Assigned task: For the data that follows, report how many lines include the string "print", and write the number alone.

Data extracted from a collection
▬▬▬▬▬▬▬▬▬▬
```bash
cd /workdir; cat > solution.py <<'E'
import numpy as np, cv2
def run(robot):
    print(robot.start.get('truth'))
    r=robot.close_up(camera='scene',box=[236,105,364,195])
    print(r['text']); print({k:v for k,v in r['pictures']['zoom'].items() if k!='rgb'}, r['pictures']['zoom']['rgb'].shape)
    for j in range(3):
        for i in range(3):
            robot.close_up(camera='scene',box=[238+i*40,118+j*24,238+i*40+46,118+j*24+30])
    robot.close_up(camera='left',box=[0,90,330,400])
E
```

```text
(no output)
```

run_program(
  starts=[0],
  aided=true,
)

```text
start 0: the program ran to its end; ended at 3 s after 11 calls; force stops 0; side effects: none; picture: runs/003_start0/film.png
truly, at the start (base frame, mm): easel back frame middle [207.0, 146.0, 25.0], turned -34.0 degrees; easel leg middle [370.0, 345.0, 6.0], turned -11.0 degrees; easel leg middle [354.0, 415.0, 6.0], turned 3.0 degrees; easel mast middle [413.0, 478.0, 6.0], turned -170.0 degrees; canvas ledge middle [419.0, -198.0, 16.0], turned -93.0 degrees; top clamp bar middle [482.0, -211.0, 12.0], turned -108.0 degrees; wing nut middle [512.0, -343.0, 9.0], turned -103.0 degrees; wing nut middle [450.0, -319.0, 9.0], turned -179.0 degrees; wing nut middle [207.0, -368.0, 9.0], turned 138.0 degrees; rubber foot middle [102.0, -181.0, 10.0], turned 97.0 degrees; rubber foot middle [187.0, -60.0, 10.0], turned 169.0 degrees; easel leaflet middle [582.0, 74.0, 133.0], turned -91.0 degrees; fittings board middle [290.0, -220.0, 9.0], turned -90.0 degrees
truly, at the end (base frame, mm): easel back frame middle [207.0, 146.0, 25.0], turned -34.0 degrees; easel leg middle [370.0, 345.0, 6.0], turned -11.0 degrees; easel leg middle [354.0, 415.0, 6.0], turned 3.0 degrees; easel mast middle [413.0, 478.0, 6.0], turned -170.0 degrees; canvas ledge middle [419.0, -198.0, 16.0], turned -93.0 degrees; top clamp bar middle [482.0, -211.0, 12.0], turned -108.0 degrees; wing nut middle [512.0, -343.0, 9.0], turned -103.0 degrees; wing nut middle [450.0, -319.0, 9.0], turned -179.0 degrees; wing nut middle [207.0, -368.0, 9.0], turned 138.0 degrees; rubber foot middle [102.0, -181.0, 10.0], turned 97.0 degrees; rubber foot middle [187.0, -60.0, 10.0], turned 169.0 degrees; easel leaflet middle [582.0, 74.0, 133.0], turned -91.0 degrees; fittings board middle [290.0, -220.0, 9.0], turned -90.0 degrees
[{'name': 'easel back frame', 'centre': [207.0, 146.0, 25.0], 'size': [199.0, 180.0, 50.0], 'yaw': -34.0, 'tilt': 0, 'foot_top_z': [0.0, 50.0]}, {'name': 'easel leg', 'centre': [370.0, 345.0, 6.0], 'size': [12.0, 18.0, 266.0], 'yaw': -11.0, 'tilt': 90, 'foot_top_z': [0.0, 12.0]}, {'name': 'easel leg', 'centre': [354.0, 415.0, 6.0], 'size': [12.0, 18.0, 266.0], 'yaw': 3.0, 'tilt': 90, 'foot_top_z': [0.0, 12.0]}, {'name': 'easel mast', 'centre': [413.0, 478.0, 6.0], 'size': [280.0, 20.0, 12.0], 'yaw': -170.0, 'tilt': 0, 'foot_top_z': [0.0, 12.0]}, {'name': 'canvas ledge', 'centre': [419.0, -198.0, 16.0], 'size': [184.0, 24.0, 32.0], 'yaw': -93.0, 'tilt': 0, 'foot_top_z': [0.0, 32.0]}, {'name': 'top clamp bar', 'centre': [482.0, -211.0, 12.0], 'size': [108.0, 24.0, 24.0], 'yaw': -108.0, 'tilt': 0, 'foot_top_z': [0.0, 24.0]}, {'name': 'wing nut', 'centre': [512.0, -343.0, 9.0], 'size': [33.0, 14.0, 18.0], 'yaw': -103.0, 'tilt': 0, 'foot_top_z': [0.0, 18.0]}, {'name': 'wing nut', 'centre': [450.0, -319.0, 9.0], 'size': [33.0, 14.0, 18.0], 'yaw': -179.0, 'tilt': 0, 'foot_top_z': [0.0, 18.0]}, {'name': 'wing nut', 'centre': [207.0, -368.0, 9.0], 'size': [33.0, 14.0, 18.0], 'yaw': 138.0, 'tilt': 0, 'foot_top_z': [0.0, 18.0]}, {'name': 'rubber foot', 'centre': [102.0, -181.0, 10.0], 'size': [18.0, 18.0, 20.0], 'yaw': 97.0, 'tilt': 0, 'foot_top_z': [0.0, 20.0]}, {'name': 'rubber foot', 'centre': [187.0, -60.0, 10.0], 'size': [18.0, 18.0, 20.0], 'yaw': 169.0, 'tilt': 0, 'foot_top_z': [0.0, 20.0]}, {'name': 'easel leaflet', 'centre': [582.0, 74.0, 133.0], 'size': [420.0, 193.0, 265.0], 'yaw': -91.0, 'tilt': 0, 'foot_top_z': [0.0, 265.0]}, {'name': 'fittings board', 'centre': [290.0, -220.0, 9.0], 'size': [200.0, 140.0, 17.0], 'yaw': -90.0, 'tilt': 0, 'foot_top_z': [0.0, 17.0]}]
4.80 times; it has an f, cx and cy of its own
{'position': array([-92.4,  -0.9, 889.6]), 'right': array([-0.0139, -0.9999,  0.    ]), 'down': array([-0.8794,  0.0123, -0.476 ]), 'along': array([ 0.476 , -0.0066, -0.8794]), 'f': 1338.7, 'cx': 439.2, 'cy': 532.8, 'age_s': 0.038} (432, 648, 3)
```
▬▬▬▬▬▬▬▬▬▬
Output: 2